I’m definitely not saying there isn’t a balance, and I’m definitely not saying that there aren’t coaches that overdo it, but the sweeping generalizations are a bit much.
DarkSide830
Kapler does exactly what you say. im not completely anti-analytics, but i think they are well overused, and Gabe is exhibit A. he lives or dies by the spreadsheet, taking pitchers out at awkward times and sticking with guys like VV and Pivetta simply because the spreadsheet said they “should” be good. he puts ice-cold players in key spots in the order simply because they are hitting the ball hard, and starts guys like Miller and Rodriguez, frequently at the few positions they can’t play. for everything that is wrong with analytics, there is a corresponding Kapler screw-up. all the Phils need is a coach who knows that analytics is a supplementary piece that should be used to identify “potential” hidden gems, make minor lineup tweaks, and to help individual players try to improve their game – if the tweaks in question work for them. unfortunately Kapler does not know this, ans therefore must be replaced.
♪
Hoping Ray Searage is brought in to interview for pitching coach.
money
Ray Searage would be a big improvement but he’s got to have something to work with. Other than Nola and Eflin I don’t see anyone. The bullpen is garbage you could replace everyone and not lose a thing.
Scouting and player development needs improvement. They aren’t giving the big club anything they can use.
phillyballers
Thank Baby Jesus
Mr. Sarcasm
I read where Rich Dubee. Might be considered again.
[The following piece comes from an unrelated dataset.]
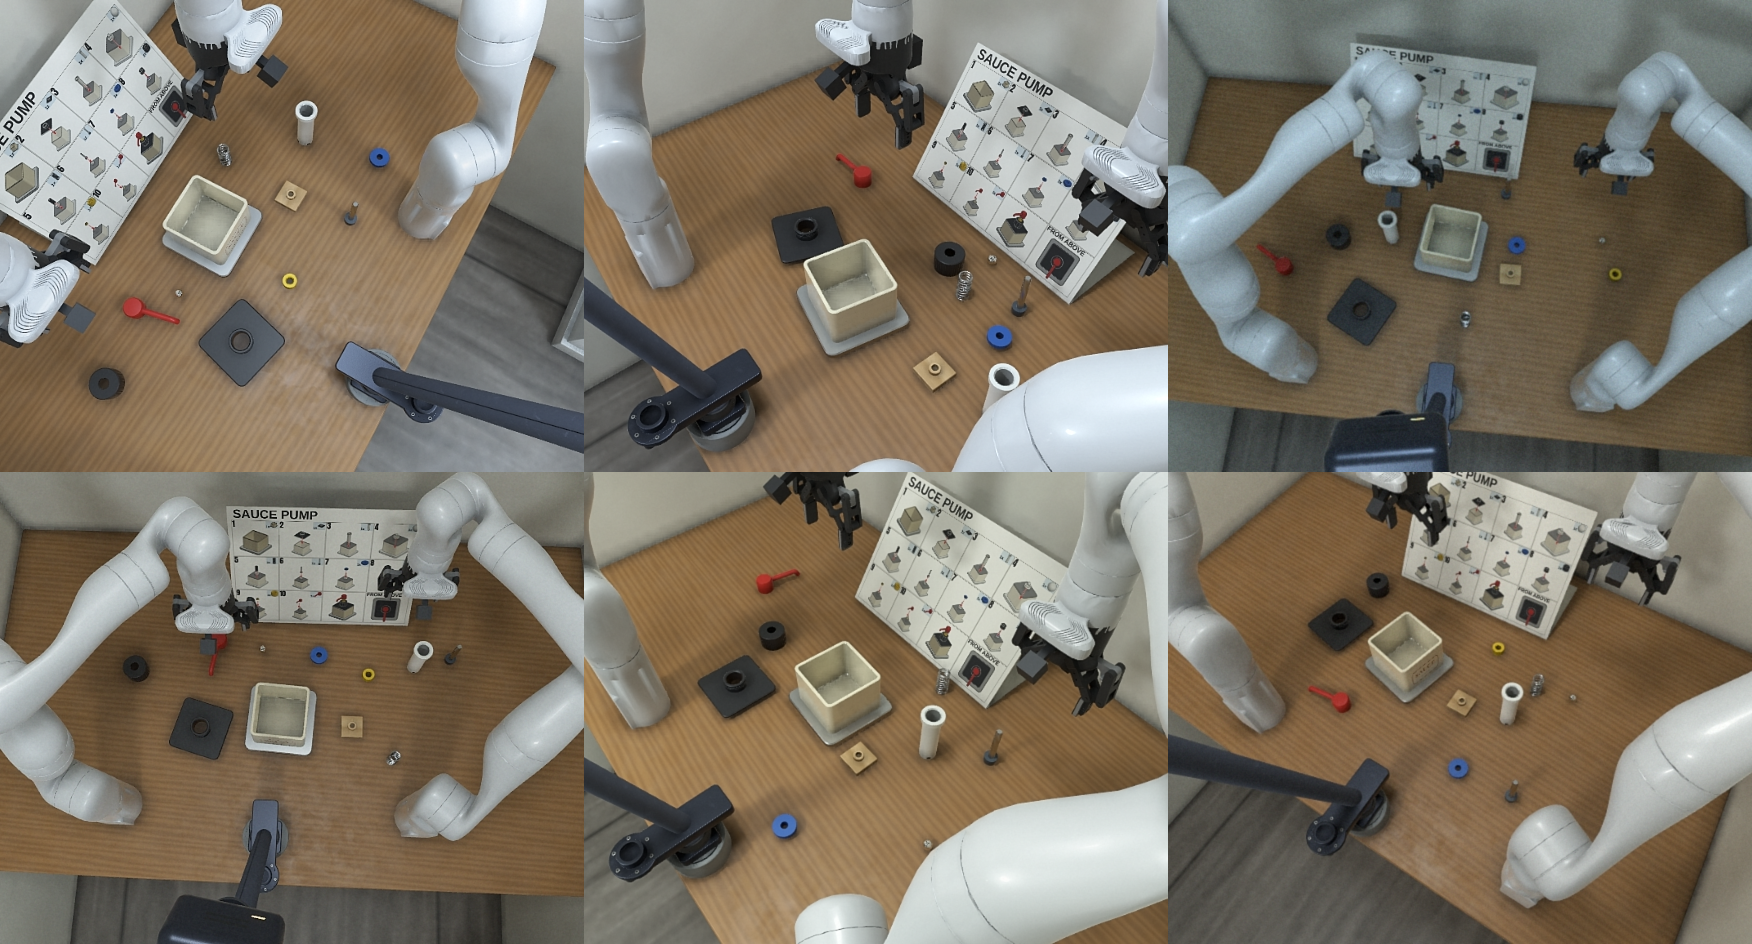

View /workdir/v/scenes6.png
Hmm….
modifish
Phils need to ditch Krapler and bring in Mike Scioscia. He would be 2020’s version of Dallas Green. Similar situation this year to to 1979. Green replaced Ozark whom had let the clubhouse become a country club with no discipline just like Krapler lets everyone do as they please because he’s afraid to hurt their feelings. Scioscia is one of the last of the true baseball managers still young enough to do the job. I think he’d mesh well with the fans and shock the clubhouse out of their analytics induced coma. If Klentak doesn’t like it he can go too. His approach to assessing pitching is abysmal and he is too caught up in his smarter than thou number worshipping ways to even understand what he’s doing wrong. I still think this team has the potential to be a playoff team and World Series contender in 2020 if they make the right moves regarding pitching and get back to basics.